Figure 2—figure supplement 2
Rescue of RNAi phenotypes by ectopic expression of SKA1-Cerulean or CENP-X-Cerulean.
Live imaging of P. patens protonemal apical cells expressing SKA1-Cerulean (A) or CENP-X-Cerulean (C) in the SKA1 5’UTR RNAi or CENP-X 5’UTR RNAi lines, respectively. RNAi was induced by addition of β-estradiol to the culture medium at the final concentration of 5 µM, 5–6 days prior to observation. Bar, 5 µm. (B, D) Mitotic duration (from NEBD to anaphase onset) for each RNAi line with or without the rescue construct (two independent SKA1 rescue lines [#3, #16] were analyzed). ‘GH’ is the mother line used for RNAi transformation. Bars indicate mean and SEM, whereas asterisks indicate significant differences (*p<0.03, ***p<0.001, ****p<0.0001; one-way ANOVA). More than 10 cells were analyzed for each line.
Figure 3
Cytokinesis failure in somatic cells can generate plants with whole-genome duplication.

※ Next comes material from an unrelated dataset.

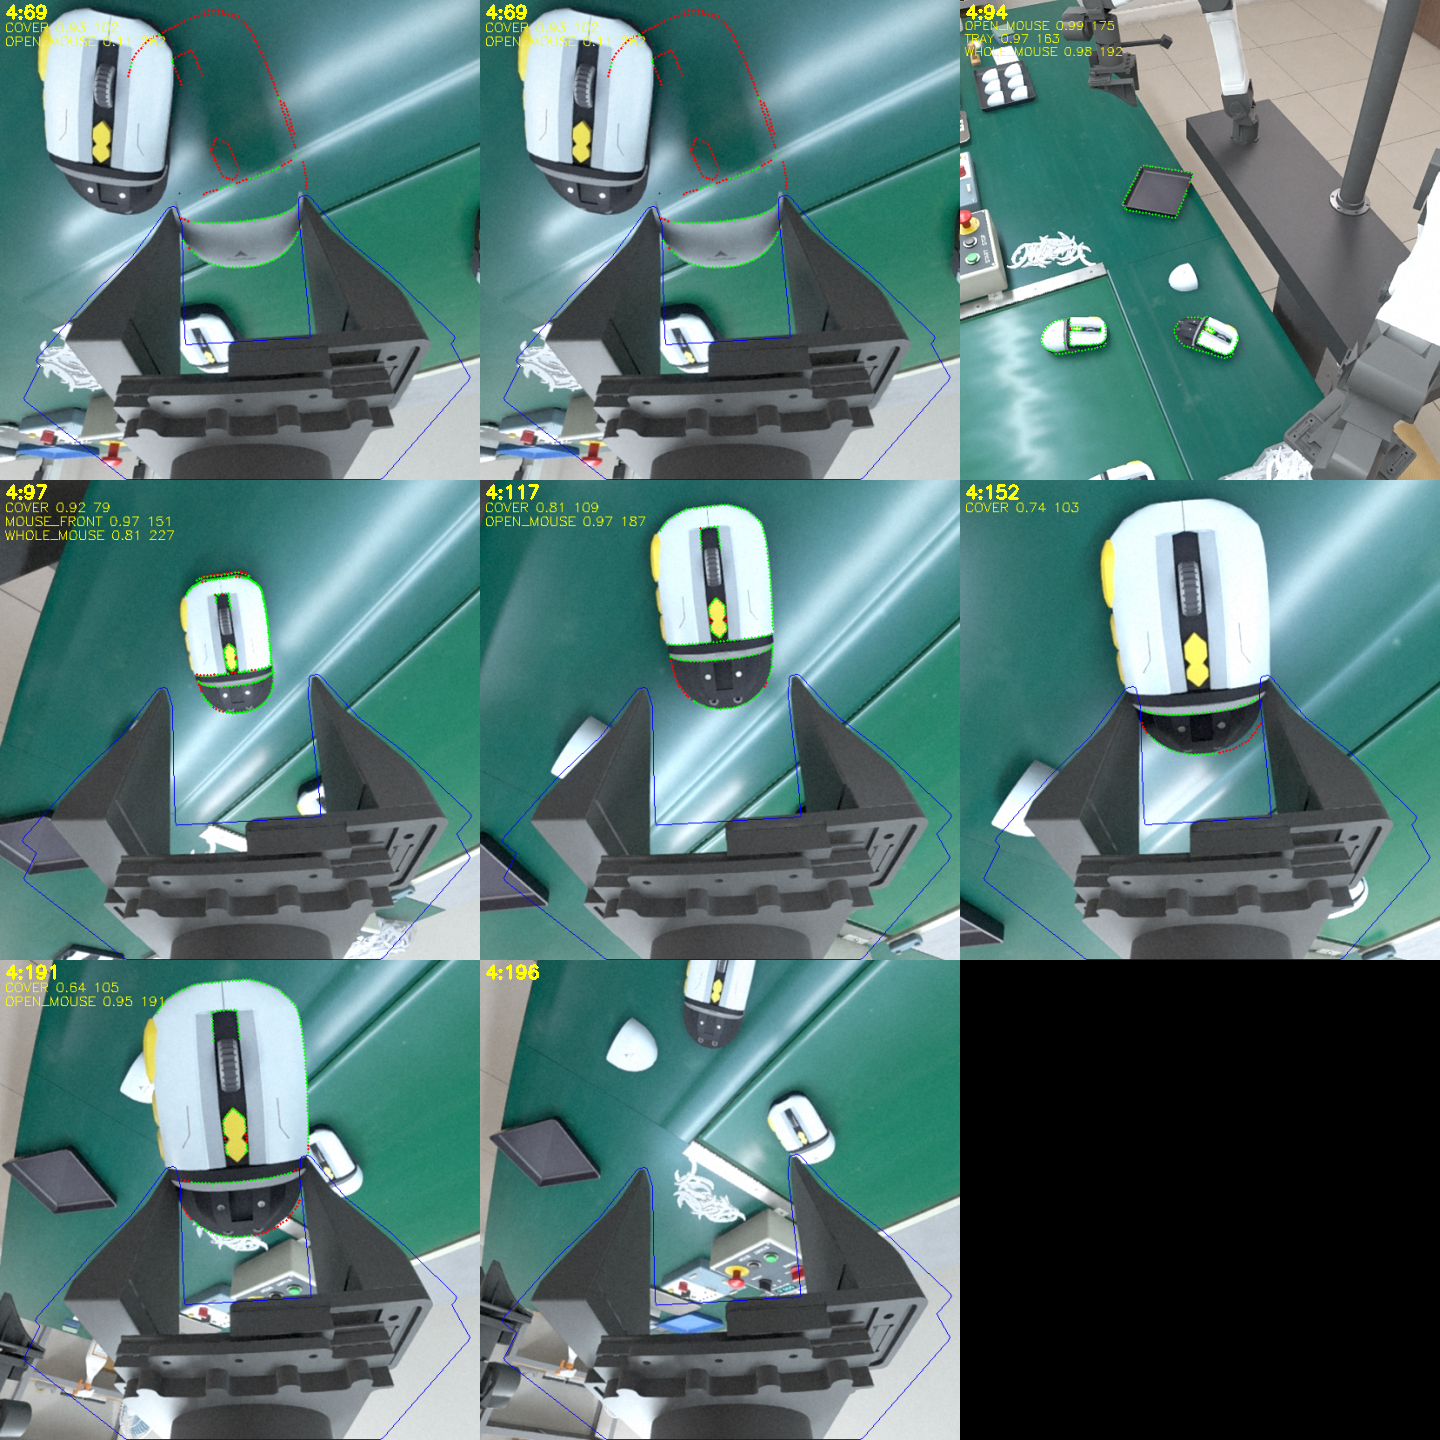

(A) Quantification of the nuclear DNA content. Anaphase/telophase cells were used as a standard for 1N nuclei (light blue). Interphase cells randomly selected in the control line mostly had double amounts of DNAs as expected (dark blue), whereas cells that failed cytokinesis had higher ploidy (red). DNA amounts are shown as fluorescent intensity of the DAPI-stained nuclei per cell after subtraction of the cytoplasmic background. (B) Representative images of mitotic entry and single spindle formation of the multi-nucleated cell in the P. patens SKA1 RNAi line. Bar, 5 µm. See Video 9. (C) Regeneration of a single cell isolated by laser dissection microscopy from the control cell line (GH) or multi-nucleated cells from SKA1 RNAi line (multi-nuclei are marked with yellow arrowheads). Bar, 50 µm. (D) Moss colonies regenerated from single cells. Bar, 0.5 cm. (E) Quantification of the nuclear DNA content in the interphase nucleus of regenerated moss colonies, corresponding to (C) and (D).
Videos
Video 1
Localization of the centromere and CCAN proteins during cell division.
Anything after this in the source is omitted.